By TOM HAYS
New York Police Commissioner Raymond Kelly looks at some of the guns seized as part of gun smuggling between the Carolinas and New York, Monday, Aug. 19, 2013 in New York. Authorities say couriers smuggled 254 guns into New York City by stashing weapons in their luggage on discount buses. The men were caught in a police sting that netted 254 weapons in 45 transactions since last year. (AP Photo/Mark Lennihan)
NEW YORK (AP) — A pair of gunrunners smuggled firearms into New York City by hiding them in luggage they carried on discount buses offering cheap fares and lesser odds of getting caught, authorities said Monday.
The men were caught in a police sting that netted 254 weapons in 45 transactions since last year — the largest total from a gun case in recent memory. One of the guns was an assault rifle that was disassembled and transported in a girlfriend’s zebra-striped bag, authorities said.
The alleged smugglers, Walter Walker and Earl Campbell, were among 19 people arrested in New York, North Carolina and South Carolina as the result of a 10-month investigation. Also charged was an operator of a Brooklyn music recording studio where authorities said some of the deals took place.
Officials from the New York Police Department and the Office of the Special Narcotics Prosecutor announced the arrests Monday, citing it as another example of a persistent black market in which guns from the South can sell for three times their original price in the city.
The case — built largely on the work of an undercover NYPD investigator and cellphone wiretaps — was a spinoff of a drug investigation in Brooklyn. Authorities said they discovered that Walker, 29, of Sanford, N.C. and Campbell, 24, of Rock Hill, S.C., were trafficking guns separately but using the same middleman in New York City.
Walker and Campbell were arrested earlier this month in their home states, authorities said. The names of their defense attorneys were not immediately available.
The two tapped a variety of suppliers in their hometowns, authorities said. Some guns were obtained on the black market, while others were bought from gun dealers using straw buyers to get around one-gun-a-month restrictions.
“The problem is that the gun laws passed now, so it’s like now I can only buy a gun from a gun store every 30 days,” Campbell complained in one conversation, according to an indictment. “So I had to, like, pay different people to keep buying different guns.”
Before heading to New York, Campbell would obtain photos of the guns his suppliers were offering and send the images to the undercover officer. Both defendants would travel to the city carrying a dozen or more handguns, rifles and shotguns in bags that were stowed in luggage compartments of Chinatown-based carriers also favored by drug couriers.
One of the discount bus companies charges $60 one-way from Raleigh, N.C., to New York. The fare is about half that charged by Greyhound, which, unlike the Chinatown buses, requires identification for boarding.

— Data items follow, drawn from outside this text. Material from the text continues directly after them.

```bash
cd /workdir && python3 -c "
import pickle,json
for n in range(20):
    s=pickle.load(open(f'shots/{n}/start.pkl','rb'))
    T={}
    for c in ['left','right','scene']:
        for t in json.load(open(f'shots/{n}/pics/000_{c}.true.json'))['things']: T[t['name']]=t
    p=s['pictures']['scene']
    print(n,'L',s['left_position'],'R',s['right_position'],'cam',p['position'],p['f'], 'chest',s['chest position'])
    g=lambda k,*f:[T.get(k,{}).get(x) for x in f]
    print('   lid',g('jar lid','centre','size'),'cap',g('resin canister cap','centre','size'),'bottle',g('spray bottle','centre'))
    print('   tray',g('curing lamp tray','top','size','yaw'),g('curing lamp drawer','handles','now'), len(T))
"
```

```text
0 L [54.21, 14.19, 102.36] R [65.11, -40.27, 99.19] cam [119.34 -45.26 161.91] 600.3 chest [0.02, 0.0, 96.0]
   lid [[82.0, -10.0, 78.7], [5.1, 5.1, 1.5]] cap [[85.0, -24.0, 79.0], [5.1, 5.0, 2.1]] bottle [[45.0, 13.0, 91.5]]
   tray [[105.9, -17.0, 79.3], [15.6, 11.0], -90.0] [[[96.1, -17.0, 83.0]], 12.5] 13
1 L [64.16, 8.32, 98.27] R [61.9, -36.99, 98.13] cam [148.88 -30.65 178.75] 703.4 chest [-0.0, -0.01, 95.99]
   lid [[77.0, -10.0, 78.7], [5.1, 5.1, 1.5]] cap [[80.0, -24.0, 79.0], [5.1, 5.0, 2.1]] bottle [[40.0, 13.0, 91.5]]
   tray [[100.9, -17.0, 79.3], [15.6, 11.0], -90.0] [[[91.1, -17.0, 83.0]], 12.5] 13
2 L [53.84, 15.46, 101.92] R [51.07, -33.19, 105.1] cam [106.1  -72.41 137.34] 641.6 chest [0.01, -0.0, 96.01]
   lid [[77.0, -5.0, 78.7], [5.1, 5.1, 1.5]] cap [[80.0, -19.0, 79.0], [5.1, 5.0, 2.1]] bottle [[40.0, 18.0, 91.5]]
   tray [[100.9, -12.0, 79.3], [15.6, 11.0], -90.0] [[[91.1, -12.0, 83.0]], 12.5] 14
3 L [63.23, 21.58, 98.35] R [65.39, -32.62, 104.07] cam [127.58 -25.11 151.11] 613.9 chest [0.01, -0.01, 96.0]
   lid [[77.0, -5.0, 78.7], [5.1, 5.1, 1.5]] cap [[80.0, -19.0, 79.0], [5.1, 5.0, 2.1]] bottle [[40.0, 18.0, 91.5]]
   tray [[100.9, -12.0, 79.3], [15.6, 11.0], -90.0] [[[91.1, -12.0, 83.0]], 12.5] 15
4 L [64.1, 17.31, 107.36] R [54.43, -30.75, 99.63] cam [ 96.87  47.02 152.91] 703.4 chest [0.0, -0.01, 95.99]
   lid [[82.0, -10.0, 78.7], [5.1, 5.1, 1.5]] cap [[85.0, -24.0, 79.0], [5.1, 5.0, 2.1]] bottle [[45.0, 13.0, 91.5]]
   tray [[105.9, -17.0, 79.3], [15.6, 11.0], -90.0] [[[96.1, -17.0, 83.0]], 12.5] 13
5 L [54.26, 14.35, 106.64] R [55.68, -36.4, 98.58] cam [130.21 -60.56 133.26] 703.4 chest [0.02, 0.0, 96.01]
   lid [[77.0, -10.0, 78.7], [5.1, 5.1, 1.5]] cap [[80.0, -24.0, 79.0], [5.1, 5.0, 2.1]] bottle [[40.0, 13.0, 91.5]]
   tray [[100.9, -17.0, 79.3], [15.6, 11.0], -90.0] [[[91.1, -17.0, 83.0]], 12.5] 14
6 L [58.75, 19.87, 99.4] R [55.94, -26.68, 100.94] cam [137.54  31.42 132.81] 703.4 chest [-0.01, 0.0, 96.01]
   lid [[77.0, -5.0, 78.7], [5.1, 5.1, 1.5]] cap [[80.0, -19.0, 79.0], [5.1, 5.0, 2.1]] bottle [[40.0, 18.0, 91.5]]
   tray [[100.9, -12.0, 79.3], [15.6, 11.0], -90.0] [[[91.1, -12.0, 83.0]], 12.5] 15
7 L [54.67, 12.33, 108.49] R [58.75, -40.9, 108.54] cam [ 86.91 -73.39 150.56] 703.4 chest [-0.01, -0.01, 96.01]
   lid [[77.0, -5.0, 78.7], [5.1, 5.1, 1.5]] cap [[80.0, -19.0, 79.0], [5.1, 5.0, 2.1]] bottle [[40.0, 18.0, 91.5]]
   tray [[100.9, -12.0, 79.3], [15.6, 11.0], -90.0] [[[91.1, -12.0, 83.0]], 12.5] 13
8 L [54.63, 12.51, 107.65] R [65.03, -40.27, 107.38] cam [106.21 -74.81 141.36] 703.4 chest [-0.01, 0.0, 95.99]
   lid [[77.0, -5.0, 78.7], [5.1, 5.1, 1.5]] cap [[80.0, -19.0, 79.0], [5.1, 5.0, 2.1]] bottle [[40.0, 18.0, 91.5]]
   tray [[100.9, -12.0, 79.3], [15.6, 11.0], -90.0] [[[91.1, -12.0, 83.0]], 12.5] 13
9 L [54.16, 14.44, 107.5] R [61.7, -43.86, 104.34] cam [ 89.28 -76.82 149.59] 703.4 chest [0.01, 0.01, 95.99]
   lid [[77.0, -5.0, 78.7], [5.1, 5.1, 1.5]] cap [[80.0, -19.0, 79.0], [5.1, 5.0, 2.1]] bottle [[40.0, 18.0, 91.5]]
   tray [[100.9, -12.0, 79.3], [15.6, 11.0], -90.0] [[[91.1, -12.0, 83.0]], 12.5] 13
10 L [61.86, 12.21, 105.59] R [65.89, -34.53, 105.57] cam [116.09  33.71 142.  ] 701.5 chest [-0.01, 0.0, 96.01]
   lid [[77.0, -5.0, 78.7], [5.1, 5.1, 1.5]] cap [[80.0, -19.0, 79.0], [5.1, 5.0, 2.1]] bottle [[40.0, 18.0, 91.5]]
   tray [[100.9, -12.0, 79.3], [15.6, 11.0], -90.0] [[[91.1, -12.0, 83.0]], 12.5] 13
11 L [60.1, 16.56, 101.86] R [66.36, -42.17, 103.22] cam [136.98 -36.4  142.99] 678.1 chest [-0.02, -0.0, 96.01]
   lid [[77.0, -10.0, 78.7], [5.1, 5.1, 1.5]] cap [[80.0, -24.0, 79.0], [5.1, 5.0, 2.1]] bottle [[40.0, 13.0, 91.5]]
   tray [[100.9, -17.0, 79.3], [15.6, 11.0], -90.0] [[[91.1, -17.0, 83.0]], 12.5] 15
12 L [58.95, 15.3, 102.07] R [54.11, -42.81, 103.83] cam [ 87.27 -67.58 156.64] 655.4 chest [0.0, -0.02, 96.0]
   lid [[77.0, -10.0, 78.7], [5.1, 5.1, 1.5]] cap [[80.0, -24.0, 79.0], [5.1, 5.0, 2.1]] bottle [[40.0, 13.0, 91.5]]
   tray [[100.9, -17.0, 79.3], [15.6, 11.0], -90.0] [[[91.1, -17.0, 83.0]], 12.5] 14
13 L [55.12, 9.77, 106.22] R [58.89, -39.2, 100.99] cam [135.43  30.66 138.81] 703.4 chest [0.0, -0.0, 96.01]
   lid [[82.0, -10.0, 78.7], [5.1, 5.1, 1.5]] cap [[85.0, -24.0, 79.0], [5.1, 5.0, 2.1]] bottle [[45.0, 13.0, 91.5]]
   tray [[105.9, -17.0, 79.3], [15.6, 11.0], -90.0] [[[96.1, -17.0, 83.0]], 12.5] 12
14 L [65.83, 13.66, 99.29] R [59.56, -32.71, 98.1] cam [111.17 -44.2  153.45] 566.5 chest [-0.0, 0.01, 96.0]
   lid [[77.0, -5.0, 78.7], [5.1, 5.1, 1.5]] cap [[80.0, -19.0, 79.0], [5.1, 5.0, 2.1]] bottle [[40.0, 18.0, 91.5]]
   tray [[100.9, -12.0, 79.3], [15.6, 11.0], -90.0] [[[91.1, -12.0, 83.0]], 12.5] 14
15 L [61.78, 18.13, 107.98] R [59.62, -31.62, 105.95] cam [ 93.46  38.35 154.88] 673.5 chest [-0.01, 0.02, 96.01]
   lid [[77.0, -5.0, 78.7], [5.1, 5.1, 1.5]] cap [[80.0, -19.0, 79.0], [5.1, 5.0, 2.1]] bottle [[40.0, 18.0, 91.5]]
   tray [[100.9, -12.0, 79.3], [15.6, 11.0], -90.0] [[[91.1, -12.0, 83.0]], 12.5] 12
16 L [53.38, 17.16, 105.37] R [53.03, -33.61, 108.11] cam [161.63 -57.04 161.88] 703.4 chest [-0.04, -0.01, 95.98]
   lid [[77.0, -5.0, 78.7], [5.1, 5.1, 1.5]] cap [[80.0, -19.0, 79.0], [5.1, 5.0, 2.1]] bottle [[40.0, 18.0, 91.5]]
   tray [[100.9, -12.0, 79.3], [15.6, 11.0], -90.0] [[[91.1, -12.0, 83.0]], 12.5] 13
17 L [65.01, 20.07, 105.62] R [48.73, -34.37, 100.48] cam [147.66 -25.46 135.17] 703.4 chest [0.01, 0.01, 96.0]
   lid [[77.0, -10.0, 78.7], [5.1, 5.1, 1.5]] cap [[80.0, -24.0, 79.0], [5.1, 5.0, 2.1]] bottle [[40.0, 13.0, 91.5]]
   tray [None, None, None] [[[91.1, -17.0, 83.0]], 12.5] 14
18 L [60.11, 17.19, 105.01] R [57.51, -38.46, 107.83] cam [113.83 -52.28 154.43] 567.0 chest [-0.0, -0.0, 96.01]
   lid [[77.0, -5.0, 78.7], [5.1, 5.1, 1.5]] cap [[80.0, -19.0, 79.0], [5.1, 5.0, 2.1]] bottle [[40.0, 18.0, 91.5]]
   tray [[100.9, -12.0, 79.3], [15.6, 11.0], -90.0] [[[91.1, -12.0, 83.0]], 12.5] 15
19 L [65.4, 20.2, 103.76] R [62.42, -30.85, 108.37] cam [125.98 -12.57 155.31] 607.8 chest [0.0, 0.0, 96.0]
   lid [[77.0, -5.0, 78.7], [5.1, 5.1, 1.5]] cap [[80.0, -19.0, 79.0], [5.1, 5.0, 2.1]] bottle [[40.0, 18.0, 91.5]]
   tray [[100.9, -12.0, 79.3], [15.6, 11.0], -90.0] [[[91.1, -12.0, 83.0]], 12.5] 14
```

Walker met two times last year with the middleman and the undercover officer at the Brooklyn recording studio to sell the undercover firearms, the indictment said. He also alleged sold weapons to the undercover in April in Manhattan.
In January, the undercover met with Campbell and his girlfriend, who was carrying assault rifle parts in her zebra-striped suitcase, authorities said. The girlfriend tried to assemble the weapon using an instructional video she called up on her smartphone. When she failed, the undercover bought the pieces anyway for $1,100.